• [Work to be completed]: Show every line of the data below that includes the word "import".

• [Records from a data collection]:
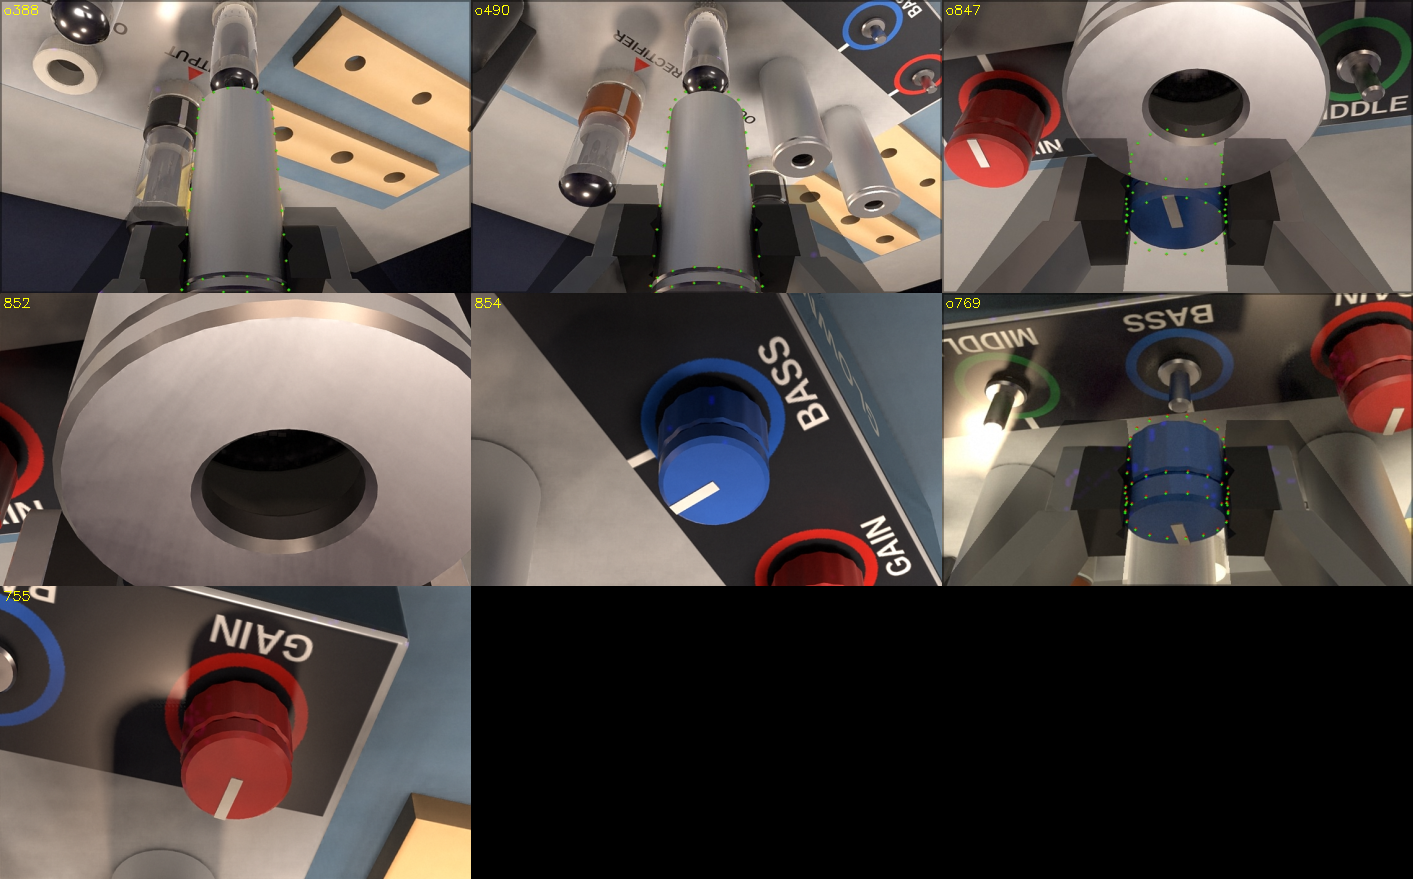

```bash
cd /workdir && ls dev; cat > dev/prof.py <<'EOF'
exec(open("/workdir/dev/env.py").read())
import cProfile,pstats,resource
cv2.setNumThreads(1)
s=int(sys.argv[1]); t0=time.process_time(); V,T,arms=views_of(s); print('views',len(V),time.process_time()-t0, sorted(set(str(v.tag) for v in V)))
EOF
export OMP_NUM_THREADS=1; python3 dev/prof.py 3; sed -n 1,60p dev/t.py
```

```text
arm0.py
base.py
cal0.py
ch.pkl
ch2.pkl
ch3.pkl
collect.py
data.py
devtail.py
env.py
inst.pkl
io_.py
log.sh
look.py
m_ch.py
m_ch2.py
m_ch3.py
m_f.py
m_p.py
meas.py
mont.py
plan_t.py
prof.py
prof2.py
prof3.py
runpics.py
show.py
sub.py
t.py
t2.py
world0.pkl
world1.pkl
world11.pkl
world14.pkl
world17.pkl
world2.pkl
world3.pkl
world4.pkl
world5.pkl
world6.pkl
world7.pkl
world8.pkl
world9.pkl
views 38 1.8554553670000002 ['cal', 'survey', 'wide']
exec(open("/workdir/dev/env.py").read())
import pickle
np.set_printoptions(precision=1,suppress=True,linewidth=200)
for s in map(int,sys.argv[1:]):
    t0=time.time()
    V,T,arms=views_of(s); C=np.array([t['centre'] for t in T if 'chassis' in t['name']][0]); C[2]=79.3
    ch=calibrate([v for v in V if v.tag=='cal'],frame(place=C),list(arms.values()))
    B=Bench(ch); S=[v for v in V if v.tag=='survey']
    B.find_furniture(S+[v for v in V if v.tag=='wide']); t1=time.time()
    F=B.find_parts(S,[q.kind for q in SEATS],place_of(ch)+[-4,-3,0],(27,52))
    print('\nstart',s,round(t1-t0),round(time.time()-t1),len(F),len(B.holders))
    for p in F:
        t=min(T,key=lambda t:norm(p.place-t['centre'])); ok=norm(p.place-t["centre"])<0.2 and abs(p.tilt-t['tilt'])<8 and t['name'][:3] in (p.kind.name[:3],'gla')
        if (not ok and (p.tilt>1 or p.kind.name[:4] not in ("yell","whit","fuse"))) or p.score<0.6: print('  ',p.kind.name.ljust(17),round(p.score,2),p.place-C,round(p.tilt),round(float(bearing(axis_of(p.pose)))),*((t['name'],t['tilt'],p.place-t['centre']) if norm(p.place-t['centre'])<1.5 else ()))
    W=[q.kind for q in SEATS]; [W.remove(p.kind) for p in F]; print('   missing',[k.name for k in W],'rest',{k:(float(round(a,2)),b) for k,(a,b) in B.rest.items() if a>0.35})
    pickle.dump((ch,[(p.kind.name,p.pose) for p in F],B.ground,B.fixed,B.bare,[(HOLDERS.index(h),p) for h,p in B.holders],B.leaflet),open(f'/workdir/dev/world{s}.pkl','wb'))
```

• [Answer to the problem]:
import cProfile,pstats,resource
import pickle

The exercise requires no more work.